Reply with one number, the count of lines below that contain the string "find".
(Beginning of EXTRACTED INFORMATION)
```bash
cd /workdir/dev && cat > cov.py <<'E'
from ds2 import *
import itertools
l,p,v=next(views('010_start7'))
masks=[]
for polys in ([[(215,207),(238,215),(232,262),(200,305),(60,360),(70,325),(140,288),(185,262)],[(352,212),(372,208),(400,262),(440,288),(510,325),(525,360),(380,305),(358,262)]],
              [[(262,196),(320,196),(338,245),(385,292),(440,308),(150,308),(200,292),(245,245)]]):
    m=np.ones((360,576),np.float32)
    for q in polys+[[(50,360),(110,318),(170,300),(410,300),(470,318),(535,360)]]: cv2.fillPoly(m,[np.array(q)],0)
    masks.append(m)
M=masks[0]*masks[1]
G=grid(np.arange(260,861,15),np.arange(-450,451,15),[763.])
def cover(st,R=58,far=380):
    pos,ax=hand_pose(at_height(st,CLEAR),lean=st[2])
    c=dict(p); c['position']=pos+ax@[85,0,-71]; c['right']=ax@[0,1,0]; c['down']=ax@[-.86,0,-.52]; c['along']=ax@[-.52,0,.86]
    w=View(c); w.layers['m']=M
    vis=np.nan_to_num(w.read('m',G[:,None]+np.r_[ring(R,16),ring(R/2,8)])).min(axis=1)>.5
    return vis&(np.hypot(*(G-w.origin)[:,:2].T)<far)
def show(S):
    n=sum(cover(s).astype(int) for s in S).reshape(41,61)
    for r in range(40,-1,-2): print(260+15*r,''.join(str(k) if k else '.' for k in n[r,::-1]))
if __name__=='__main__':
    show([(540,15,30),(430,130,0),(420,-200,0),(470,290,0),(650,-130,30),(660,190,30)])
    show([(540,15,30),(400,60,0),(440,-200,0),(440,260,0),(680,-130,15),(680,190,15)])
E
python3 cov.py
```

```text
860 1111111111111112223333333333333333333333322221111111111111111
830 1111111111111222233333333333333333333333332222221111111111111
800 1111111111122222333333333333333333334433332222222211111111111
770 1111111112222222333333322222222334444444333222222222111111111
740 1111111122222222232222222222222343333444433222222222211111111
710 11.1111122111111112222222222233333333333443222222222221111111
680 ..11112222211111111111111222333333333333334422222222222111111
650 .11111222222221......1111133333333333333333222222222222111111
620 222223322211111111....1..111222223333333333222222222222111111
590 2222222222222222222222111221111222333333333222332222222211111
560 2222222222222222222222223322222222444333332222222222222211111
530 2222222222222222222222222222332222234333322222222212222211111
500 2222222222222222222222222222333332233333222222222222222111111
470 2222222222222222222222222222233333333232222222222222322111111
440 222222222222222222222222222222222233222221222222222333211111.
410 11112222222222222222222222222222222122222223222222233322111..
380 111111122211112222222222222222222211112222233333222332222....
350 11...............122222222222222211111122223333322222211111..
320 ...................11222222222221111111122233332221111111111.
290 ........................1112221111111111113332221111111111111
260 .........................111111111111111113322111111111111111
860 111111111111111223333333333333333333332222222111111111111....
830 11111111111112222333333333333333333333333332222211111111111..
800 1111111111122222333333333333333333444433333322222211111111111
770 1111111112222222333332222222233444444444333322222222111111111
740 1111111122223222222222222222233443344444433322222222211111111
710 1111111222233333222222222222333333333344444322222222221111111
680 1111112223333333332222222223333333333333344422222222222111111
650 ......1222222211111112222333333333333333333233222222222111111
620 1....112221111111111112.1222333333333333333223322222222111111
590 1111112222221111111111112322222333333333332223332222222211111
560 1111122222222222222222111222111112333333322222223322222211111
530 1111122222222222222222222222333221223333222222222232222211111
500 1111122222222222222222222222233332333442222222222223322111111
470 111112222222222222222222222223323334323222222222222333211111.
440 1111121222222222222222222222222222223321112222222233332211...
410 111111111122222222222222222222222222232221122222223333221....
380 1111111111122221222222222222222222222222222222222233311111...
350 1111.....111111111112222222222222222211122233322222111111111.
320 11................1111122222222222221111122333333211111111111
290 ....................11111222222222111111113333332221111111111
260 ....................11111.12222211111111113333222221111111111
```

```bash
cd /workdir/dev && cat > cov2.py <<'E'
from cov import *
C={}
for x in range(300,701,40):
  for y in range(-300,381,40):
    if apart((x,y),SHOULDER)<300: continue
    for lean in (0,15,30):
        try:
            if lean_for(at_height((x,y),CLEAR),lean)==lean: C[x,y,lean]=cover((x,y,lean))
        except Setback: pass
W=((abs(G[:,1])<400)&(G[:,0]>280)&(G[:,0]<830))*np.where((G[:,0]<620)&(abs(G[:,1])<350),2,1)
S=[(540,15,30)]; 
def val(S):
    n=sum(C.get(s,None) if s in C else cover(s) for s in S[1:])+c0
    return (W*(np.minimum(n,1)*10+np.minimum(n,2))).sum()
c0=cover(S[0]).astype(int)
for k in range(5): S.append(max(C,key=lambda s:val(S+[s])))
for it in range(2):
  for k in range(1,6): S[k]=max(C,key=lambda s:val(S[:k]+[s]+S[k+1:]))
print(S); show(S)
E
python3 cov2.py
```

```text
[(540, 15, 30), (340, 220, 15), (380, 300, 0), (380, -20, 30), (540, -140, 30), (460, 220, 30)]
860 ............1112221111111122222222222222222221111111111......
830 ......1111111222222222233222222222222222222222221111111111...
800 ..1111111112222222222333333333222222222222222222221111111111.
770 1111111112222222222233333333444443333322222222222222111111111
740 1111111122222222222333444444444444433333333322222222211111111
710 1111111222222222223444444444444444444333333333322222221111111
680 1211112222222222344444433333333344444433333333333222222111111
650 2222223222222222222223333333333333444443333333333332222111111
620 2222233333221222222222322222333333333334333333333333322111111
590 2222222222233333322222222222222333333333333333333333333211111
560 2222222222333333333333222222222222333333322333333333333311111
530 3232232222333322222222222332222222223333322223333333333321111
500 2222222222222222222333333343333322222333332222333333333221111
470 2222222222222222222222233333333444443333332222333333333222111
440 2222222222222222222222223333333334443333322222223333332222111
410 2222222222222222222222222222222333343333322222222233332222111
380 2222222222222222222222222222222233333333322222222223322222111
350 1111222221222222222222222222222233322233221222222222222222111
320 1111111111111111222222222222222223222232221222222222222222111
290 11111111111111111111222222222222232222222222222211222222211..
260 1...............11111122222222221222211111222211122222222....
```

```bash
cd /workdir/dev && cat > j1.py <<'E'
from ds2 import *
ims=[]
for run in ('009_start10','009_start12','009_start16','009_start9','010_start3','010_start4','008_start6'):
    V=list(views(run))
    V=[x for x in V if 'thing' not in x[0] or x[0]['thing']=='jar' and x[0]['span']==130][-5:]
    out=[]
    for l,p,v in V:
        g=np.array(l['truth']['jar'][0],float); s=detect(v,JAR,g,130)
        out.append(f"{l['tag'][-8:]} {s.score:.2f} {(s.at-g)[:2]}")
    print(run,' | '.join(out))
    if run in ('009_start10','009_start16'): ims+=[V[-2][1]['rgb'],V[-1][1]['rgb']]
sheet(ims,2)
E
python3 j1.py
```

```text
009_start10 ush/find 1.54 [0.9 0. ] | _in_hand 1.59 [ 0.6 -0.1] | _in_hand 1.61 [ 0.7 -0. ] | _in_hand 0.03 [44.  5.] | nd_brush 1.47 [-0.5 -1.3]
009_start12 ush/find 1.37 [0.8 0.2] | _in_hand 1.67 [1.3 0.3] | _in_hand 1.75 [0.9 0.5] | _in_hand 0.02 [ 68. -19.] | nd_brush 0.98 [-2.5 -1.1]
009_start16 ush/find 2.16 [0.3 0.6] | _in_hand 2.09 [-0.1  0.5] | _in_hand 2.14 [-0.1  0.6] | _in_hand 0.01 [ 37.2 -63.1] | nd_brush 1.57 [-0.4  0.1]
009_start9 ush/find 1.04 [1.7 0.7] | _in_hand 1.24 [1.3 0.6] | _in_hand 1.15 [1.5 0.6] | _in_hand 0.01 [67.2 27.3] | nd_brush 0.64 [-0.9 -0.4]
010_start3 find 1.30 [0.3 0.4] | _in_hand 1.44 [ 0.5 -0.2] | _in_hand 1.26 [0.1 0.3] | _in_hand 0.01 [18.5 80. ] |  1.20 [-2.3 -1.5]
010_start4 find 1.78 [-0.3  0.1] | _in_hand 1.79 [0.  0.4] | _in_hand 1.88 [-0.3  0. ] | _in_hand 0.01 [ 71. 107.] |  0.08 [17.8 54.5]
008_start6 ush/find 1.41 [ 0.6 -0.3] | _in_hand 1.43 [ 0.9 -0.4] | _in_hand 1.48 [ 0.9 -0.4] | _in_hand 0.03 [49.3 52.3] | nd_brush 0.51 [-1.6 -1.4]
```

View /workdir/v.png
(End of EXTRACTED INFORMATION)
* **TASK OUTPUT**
7